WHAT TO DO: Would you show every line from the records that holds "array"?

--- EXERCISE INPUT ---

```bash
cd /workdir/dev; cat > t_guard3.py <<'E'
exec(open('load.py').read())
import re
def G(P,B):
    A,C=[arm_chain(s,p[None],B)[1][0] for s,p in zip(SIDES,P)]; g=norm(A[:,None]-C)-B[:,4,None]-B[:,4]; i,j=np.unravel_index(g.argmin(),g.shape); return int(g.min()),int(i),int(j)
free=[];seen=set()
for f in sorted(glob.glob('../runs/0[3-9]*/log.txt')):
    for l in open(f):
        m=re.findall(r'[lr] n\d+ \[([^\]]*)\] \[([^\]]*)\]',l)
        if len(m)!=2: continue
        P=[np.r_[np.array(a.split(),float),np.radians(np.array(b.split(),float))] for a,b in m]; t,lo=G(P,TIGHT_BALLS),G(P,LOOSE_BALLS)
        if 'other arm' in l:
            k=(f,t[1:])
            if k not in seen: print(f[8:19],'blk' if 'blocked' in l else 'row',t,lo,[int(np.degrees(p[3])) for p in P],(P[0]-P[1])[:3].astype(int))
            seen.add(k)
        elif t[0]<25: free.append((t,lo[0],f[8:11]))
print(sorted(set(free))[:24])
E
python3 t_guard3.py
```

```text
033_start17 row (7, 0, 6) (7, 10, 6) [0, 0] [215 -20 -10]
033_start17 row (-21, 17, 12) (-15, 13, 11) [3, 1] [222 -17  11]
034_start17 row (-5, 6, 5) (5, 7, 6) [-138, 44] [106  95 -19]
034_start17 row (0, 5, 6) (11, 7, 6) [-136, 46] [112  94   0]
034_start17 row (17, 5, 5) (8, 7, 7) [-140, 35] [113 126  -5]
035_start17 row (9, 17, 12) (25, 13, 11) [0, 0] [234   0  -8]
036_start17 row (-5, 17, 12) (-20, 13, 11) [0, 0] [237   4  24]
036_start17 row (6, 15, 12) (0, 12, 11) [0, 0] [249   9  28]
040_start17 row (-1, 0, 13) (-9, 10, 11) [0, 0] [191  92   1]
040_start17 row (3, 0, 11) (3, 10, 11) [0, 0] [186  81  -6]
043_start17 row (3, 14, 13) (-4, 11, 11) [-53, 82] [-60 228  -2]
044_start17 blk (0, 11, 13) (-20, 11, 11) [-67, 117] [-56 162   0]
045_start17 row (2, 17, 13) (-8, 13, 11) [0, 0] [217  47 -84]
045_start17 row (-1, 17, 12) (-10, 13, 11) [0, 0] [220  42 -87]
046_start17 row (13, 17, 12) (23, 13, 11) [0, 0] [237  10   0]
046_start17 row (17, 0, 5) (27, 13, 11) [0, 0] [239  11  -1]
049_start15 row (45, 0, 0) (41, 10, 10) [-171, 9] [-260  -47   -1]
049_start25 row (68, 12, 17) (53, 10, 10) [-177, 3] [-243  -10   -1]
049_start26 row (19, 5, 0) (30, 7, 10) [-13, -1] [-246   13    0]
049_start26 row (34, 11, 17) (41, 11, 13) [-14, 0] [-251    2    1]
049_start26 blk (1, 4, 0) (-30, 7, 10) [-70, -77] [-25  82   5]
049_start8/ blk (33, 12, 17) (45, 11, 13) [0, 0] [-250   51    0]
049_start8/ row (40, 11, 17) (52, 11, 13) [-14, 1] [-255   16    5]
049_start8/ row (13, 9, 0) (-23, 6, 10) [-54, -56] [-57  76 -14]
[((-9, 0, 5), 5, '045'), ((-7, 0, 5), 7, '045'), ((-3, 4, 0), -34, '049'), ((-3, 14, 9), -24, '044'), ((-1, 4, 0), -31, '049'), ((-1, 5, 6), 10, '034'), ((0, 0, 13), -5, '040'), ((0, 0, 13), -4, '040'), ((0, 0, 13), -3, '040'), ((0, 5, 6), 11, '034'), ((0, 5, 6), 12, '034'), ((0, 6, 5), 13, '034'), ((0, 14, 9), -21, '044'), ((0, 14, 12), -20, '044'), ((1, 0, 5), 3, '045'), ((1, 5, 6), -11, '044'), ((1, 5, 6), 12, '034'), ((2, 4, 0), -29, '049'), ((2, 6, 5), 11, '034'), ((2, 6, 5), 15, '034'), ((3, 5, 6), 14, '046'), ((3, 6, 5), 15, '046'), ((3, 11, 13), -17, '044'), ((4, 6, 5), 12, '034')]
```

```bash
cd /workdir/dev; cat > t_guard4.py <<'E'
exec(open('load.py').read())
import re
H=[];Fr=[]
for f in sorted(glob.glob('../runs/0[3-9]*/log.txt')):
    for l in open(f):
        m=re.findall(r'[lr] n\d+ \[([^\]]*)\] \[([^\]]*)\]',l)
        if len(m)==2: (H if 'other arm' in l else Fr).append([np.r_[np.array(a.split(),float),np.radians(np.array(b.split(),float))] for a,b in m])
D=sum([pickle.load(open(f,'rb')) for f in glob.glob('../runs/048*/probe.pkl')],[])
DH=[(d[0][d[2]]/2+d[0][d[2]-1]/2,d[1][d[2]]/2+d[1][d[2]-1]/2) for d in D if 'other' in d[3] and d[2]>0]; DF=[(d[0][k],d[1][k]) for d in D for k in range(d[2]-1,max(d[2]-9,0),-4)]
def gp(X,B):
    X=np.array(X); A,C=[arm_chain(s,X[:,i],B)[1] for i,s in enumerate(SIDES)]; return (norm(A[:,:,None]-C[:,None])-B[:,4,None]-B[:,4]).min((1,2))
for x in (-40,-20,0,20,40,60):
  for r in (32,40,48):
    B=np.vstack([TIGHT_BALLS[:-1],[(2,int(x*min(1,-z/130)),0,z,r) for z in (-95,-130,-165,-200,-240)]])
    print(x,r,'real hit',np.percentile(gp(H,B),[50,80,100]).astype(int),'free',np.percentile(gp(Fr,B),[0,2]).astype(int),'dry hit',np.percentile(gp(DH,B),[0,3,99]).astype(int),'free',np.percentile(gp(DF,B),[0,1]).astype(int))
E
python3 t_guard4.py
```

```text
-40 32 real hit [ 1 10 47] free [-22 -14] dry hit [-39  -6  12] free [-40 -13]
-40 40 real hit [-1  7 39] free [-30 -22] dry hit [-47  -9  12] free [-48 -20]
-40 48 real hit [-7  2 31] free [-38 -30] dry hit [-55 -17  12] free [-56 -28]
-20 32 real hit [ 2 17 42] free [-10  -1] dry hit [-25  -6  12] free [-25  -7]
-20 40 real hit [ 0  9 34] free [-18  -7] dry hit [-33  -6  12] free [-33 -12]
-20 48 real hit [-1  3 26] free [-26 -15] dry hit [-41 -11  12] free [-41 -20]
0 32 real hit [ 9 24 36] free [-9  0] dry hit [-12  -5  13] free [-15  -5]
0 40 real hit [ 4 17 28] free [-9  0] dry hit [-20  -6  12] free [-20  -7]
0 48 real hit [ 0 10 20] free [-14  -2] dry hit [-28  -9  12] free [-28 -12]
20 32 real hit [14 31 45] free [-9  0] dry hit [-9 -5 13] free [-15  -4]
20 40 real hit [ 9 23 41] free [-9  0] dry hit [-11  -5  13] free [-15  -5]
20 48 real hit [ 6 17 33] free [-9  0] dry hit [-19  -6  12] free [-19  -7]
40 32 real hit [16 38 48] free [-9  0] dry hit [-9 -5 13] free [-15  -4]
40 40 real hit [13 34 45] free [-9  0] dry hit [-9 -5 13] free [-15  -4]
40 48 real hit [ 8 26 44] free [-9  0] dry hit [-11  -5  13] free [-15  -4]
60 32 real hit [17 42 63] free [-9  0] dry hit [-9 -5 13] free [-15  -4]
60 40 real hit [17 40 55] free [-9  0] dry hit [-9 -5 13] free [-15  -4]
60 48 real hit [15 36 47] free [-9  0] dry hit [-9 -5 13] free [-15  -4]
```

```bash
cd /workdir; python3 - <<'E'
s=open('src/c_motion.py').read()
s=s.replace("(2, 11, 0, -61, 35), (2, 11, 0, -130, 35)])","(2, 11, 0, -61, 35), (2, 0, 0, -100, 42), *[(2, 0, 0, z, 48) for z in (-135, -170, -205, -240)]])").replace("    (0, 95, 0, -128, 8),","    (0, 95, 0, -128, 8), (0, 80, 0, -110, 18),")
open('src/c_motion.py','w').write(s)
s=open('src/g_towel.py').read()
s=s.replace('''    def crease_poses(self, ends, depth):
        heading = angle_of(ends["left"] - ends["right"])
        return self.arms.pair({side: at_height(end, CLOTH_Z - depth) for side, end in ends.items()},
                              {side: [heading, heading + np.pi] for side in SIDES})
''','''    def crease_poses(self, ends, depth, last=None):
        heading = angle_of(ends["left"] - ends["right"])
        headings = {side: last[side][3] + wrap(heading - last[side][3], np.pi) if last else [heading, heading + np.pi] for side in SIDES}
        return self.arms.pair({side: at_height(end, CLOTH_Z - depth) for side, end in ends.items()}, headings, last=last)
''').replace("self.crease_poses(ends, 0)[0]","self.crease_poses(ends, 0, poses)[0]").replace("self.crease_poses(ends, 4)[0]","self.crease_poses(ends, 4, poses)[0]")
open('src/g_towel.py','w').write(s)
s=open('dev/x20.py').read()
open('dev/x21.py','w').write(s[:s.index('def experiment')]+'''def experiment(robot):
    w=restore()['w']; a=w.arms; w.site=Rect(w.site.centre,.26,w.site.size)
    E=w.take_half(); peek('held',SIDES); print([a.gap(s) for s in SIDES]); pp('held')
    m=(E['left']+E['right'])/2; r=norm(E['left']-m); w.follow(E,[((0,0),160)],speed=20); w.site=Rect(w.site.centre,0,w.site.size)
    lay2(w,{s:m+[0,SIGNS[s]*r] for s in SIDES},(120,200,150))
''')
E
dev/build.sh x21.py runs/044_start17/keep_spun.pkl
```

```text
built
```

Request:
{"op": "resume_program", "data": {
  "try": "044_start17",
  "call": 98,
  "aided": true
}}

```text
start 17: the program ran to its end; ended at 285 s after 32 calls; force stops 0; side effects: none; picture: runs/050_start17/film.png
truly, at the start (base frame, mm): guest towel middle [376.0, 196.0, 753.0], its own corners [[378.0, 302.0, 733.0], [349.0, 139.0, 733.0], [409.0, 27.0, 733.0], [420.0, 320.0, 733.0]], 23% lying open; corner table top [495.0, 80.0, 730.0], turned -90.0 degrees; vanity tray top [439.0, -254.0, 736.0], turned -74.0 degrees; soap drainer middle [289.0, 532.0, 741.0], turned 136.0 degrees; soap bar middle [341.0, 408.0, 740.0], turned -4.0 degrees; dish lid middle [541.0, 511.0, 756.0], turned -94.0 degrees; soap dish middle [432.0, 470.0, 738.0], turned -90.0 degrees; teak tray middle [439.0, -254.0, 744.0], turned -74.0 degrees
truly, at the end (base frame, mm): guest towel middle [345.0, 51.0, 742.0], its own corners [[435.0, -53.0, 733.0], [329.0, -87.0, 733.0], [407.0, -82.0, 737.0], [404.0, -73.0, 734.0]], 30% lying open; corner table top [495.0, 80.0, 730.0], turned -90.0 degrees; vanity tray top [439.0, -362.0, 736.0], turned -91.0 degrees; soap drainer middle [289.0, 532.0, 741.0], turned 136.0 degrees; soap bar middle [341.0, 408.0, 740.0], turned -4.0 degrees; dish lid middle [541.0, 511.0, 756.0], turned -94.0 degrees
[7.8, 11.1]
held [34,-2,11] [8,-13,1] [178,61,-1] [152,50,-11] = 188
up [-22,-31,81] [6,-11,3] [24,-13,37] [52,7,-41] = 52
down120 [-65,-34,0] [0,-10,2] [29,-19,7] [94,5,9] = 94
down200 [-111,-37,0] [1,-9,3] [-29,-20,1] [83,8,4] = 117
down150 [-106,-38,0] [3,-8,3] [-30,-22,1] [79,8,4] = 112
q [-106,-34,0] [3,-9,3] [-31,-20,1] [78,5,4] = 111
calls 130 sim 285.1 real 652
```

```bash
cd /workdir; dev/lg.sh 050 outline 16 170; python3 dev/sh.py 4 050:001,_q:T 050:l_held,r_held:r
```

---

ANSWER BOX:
        P=[np.r_[np.array(a.split(),float),np.radians(np.array(b.split(),float))] for a,b in m]; t,lo=G(P,TIGHT_BALLS),G(P,LOOSE_BALLS)
        if len(m)==2: (H if 'other arm' in l else Fr).append([np.r_[np.array(a.split(),float),np.radians(np.array(b.split(),float))] for a,b in m])
    X=np.array(X); A,C=[arm_chain(s,X[:,i],B)[1] for i,s in enumerate(SIDES)]; return (norm(A[:,:,None]-C[:,None])-B[:,4,None]-B[:,4]).min((1,2))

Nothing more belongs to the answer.